Conformément au Code de procédure pénale, le parquet de Strasbourg a ouvert une enquête en recherche des causes de la mort.

Ce suicide est le deuxième en moins de deux semaines à la maison d’arrêt de Strasbourg: le 9 novembre, un détenu de 31 ans s’était pendu au sein du quartier disciplinaire, rappellent les «Dernières Nouvelles d’Alsace».

Taux d’occupation de 128%

Selon l’observatoire international des prisons, la maison d’arrêt de Strasbourg, d’une capacité d’accueil de 424 places, accueillait 543 détenus au 1er janvier 2021, soit un taux d’occupation de 128%. Les syndicats évoquent néanmoins des conditions de détention «correctes».

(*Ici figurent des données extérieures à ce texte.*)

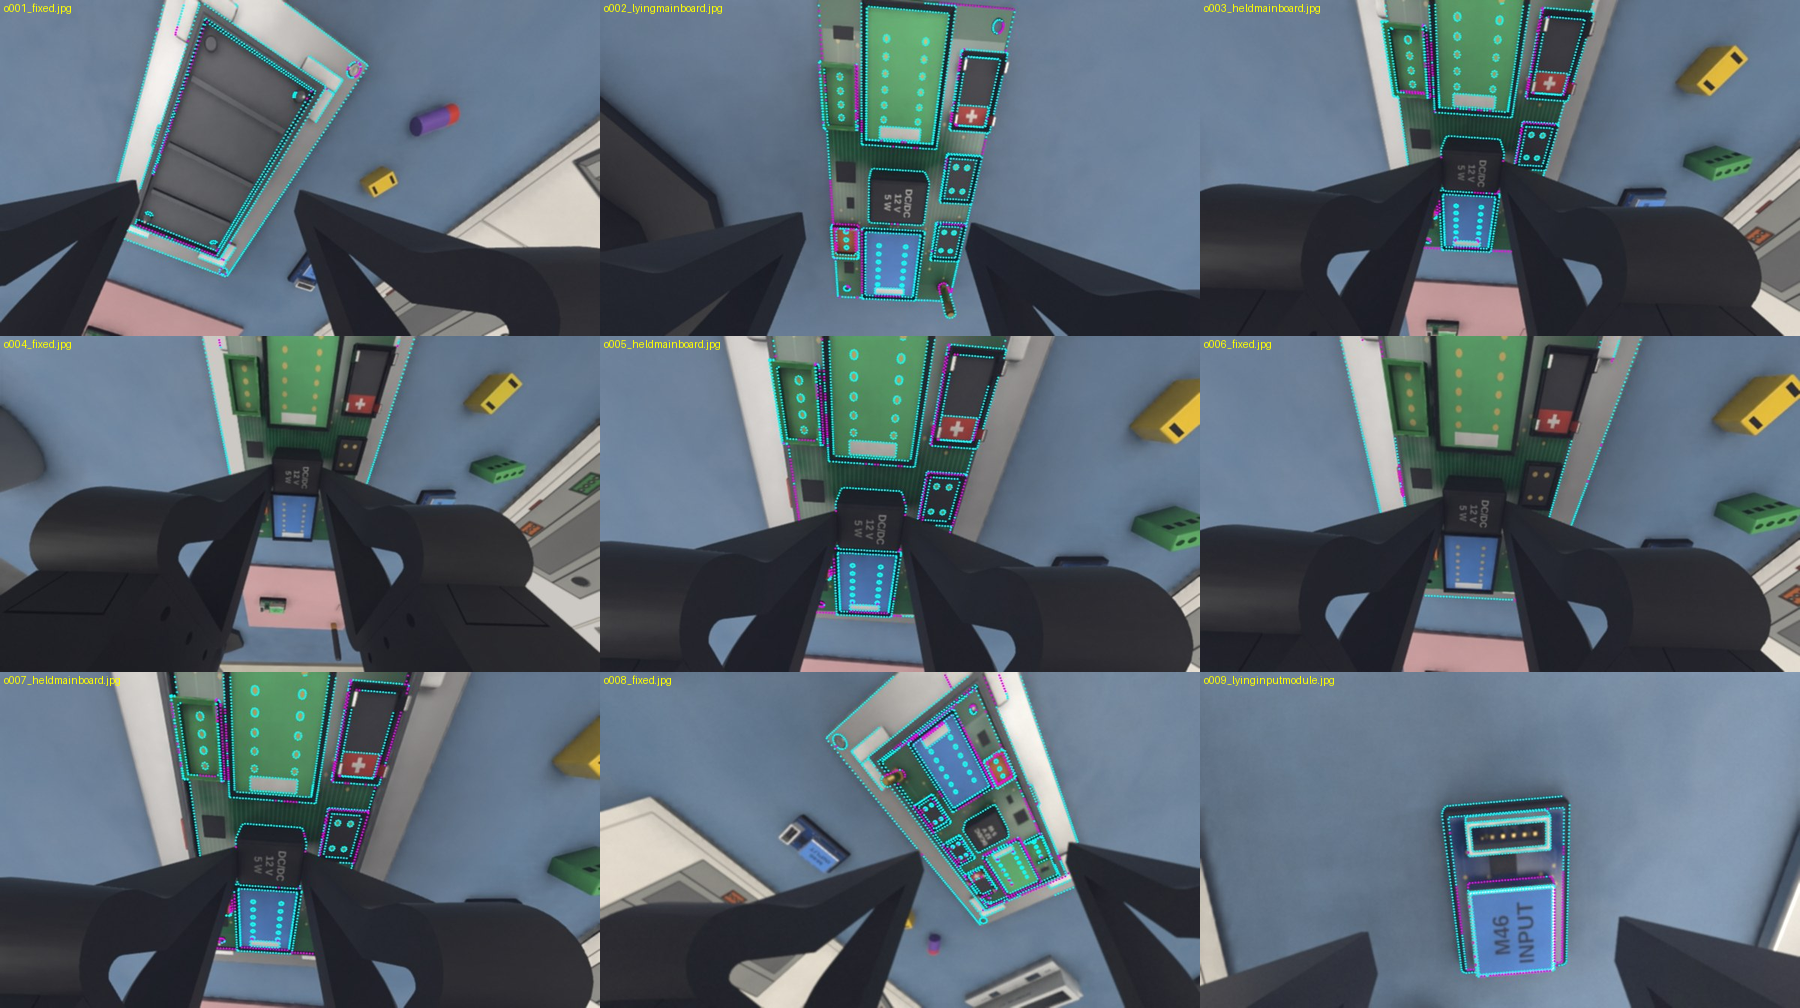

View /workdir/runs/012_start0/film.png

«C’est un établissement qui n’est pas si vieux que ça, et qui est bien entretenu, bien tenu, même s’il souffre de surpopulation carcérale», souligne un délégué syndical. Celui-ci regrette cependant l’absence de «prise en charge psychologique automatique» pour les agents pénitentiaires confrontés à des suicides.

Sollicitée, l’administration pénitentiaire n’a pas immédiatement répondu aux demandes de l’AFP.